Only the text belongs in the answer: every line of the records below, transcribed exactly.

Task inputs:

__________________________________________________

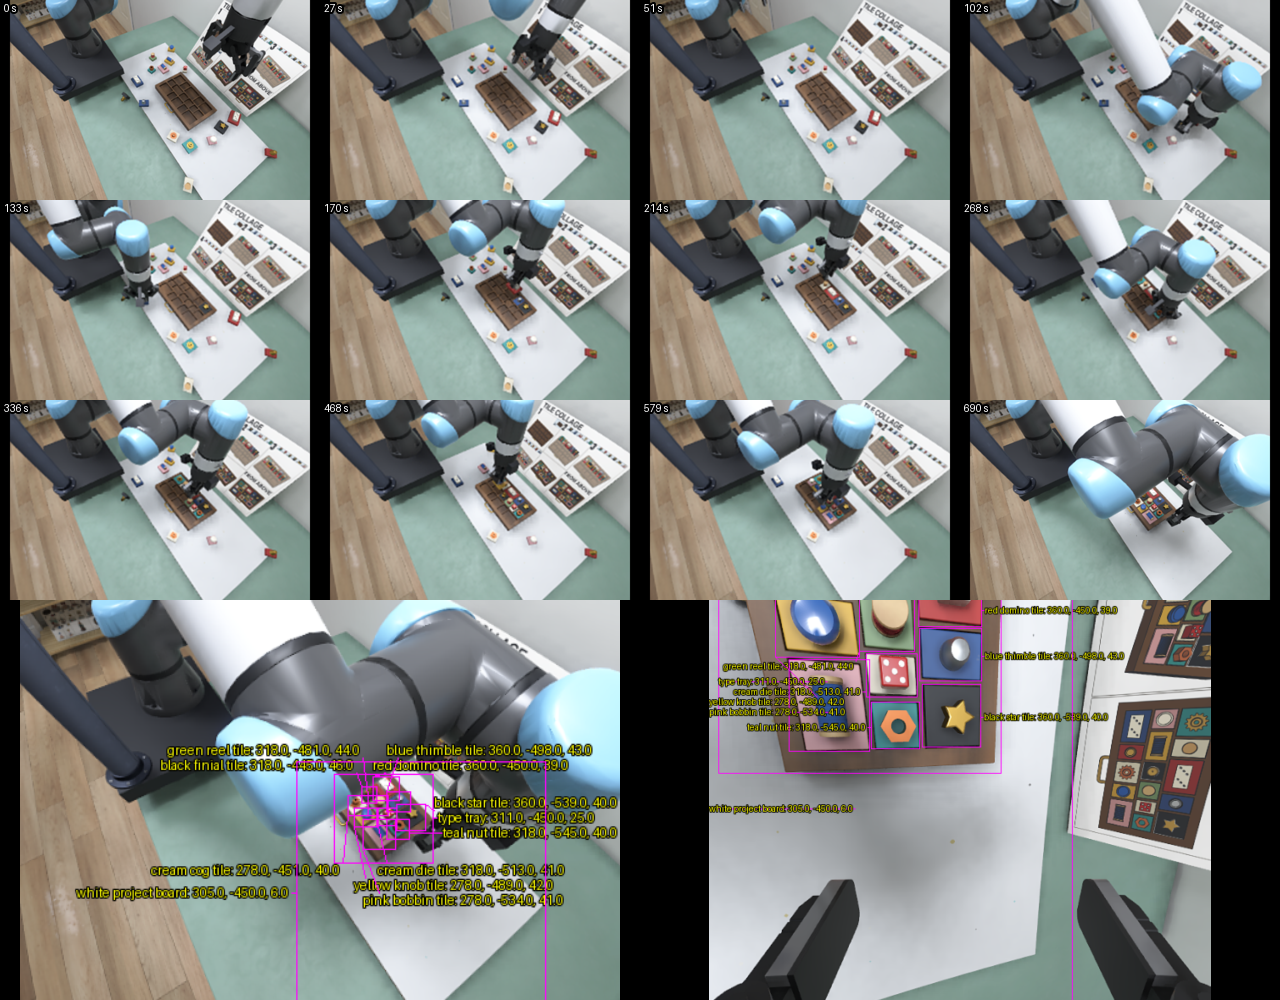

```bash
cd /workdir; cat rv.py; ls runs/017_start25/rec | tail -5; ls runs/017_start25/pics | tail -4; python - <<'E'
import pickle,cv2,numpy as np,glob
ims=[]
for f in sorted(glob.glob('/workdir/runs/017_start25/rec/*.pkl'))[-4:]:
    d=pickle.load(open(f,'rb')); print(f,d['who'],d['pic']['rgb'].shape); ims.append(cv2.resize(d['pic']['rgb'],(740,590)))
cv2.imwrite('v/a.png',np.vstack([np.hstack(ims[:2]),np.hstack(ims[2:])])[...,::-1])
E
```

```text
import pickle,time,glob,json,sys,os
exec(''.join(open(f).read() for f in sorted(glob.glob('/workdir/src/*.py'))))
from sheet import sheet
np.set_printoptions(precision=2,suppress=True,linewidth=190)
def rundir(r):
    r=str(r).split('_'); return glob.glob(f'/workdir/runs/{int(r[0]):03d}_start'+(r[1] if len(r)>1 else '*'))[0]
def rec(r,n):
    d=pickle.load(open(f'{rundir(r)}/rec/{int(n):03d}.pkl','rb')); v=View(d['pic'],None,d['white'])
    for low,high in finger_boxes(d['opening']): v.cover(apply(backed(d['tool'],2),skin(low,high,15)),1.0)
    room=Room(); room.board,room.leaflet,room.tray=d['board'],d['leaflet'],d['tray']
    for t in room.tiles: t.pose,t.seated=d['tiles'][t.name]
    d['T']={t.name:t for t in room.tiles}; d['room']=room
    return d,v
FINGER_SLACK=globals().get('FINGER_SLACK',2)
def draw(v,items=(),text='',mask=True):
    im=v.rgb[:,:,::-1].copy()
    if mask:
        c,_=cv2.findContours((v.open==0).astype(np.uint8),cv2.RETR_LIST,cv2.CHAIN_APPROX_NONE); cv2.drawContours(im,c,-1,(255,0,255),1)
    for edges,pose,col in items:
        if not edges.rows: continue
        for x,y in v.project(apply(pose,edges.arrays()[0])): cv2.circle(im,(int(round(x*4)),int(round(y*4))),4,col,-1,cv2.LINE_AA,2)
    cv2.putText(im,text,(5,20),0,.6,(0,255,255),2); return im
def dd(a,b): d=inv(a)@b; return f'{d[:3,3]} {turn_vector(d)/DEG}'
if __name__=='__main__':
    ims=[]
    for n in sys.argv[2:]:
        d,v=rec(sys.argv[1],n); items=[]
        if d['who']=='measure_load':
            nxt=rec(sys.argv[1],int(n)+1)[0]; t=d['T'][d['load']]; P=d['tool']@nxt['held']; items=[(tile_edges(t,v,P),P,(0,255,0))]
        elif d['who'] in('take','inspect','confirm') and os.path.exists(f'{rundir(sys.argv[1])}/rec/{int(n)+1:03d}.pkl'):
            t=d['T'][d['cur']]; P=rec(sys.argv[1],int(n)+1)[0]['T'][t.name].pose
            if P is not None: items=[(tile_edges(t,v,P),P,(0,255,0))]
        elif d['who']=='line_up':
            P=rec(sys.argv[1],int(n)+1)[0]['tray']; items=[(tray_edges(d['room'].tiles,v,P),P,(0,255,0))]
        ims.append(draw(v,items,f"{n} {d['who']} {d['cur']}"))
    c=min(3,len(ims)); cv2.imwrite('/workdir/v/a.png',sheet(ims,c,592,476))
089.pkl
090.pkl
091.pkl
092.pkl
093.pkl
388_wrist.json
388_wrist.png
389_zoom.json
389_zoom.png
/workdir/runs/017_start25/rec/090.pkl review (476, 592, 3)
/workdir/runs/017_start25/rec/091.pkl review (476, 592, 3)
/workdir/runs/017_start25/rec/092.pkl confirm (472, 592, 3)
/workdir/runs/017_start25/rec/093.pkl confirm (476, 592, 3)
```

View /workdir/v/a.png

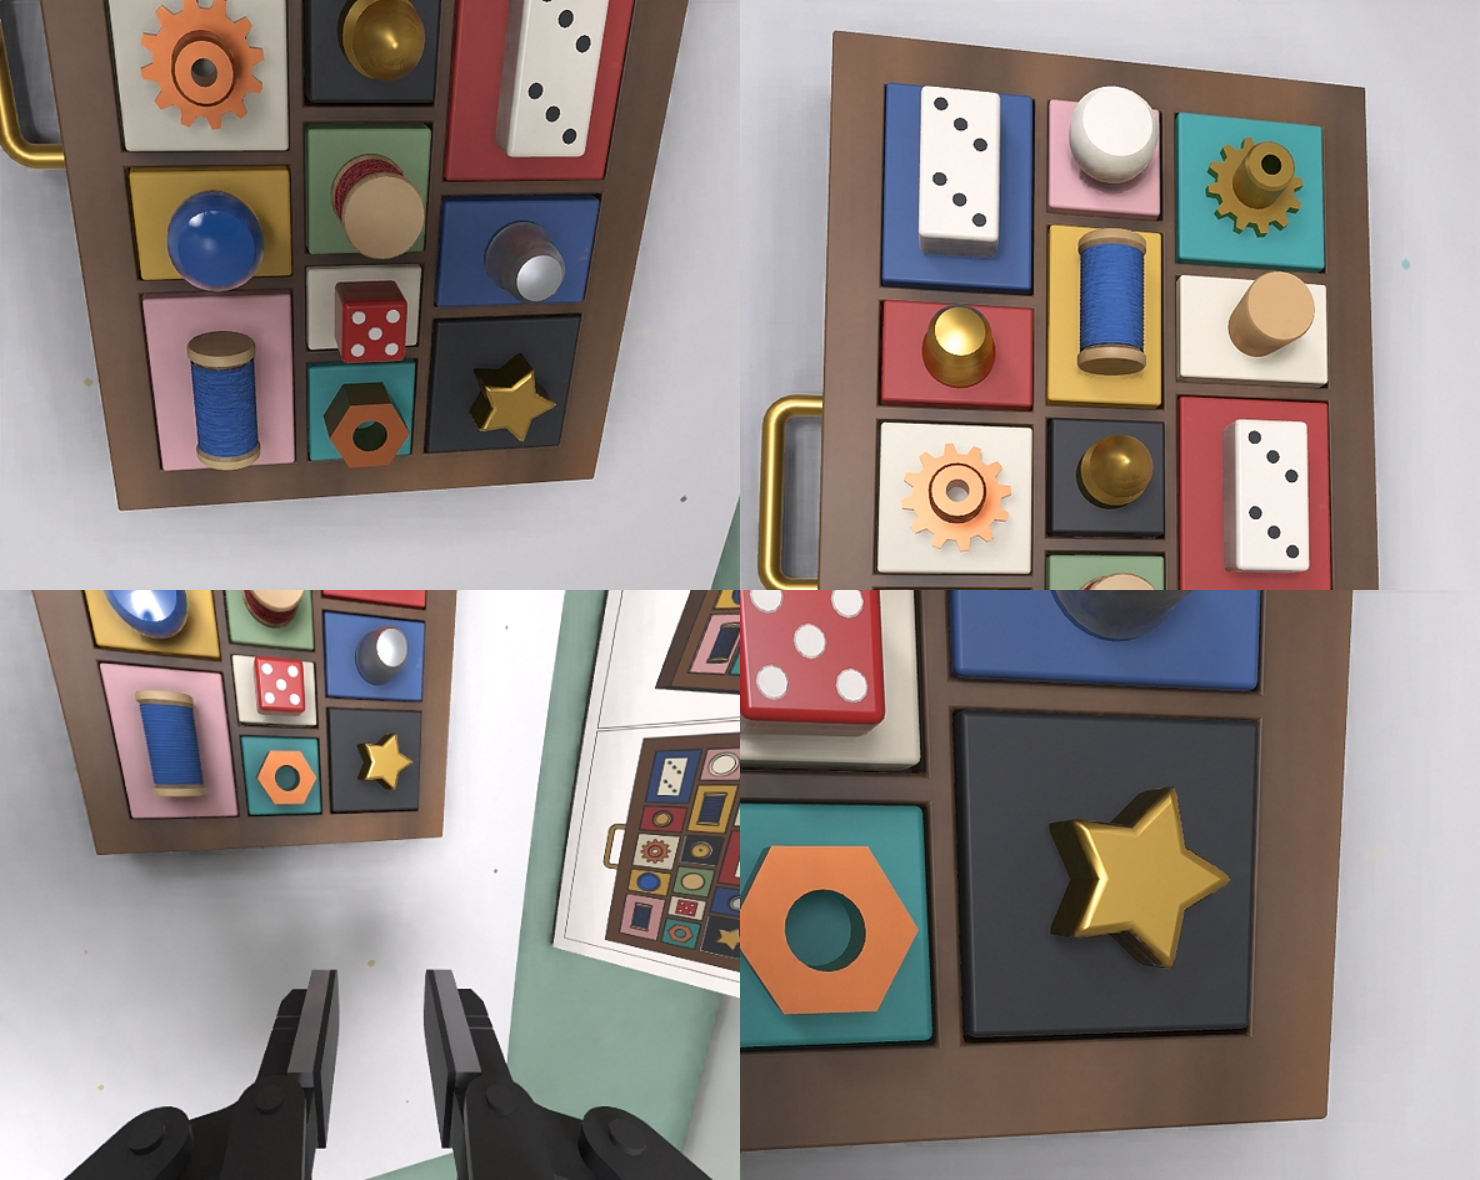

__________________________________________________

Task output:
```bash
cd /workdir; cat rv.py; ls runs/017_start25/rec | tail -5; ls runs/017_start25/pics | tail -4; python - <<'E'
import pickle,cv2,numpy as np,glob
ims=[]
for f in sorted(glob.glob('/workdir/runs/017_start25/rec/*.pkl'))[-4:]:
    d=pickle.load(open(f,'rb')); print(f,d['who'],d['pic']['rgb'].shape); ims.append(cv2.resize(d['pic']['rgb'],(740,590)))
cv2.imwrite('v/a.png',np.vstack([np.hstack(ims[:2]),np.hstack(ims[2:])])[...,::-1])
E
```

```text
import pickle,time,glob,json,sys,os
exec(''.join(open(f).read() for f in sorted(glob.glob('/workdir/src/*.py'))))
from sheet import sheet
np.set_printoptions(precision=2,suppress=True,linewidth=190)
def rundir(r):
    r=str(r).split('_'); return glob.glob(f'/workdir/runs/{int(r[0]):03d}_start'+(r[1] if len(r)>1 else '*'))[0]
def rec(r,n):
    d=pickle.load(open(f'{rundir(r)}/rec/{int(n):03d}.pkl','rb')); v=View(d['pic'],None,d['white'])
    for low,high in finger_boxes(d['opening']): v.cover(apply(backed(d['tool'],2),skin(low,high,15)),1.0)
    room=Room(); room.board,room.leaflet,room.tray=d['board'],d['leaflet'],d['tray']
    for t in room.tiles: t.pose,t.seated=d['tiles'][t.name]
    d['T']={t.name:t for t in room.tiles}; d['room']=room
    return d,v
FINGER_SLACK=globals().get('FINGER_SLACK',2)
def draw(v,items=(),text='',mask=True):
    im=v.rgb[:,:,::-1].copy()
    if mask:
        c,_=cv2.findContours((v.open==0).astype(np.uint8),cv2.RETR_LIST,cv2.CHAIN_APPROX_NONE); cv2.drawContours(im,c,-1,(255,0,255),1)
    for edges,pose,col in items:
        if not edges.rows: continue
        for x,y in v.project(apply(pose,edges.arrays()[0])): cv2.circle(im,(int(round(x*4)),int(round(y*4))),4,col,-1,cv2.LINE_AA,2)
    cv2.putText(im,text,(5,20),0,.6,(0,255,255),2); return im
def dd(a,b): d=inv(a)@b; return f'{d[:3,3]} {turn_vector(d)/DEG}'
if __name__=='__main__':
    ims=[]
    for n in sys.argv[2:]:
        d,v=rec(sys.argv[1],n); items=[]
        if d['who']=='measure_load':
            nxt=rec(sys.argv[1],int(n)+1)[0]; t=d['T'][d['load']]; P=d['tool']@nxt['held']; items=[(tile_edges(t,v,P),P,(0,255,0))]
        elif d['who'] in('take','inspect','confirm') and os.path.exists(f'{rundir(sys.argv[1])}/rec/{int(n)+1:03d}.pkl'):
            t=d['T'][d['cur']]; P=rec(sys.argv[1],int(n)+1)[0]['T'][t.name].pose
            if P is not None: items=[(tile_edges(t,v,P),P,(0,255,0))]
        elif d['who']=='line_up':
            P=rec(sys.argv[1],int(n)+1)[0]['tray']; items=[(tray_edges(d['room'].tiles,v,P),P,(0,255,0))]
        ims.append(draw(v,items,f"{n} {d['who']} {d['cur']}"))
    c=min(3,len(ims)); cv2.imwrite('/workdir/v/a.png',sheet(ims,c,592,476))
089.pkl
090.pkl
091.pkl
092.pkl
093.pkl
388_wrist.json
388_wrist.png
389_zoom.json
389_zoom.png
/workdir/runs/017_start25/rec/090.pkl review (476, 592, 3)
/workdir/runs/017_start25/rec/091.pkl review (476, 592, 3)
/workdir/runs/017_start25/rec/092.pkl confirm (472, 592, 3)
/workdir/runs/017_start25/rec/093.pkl confirm (476, 592, 3)
```

View /workdir/v/a.png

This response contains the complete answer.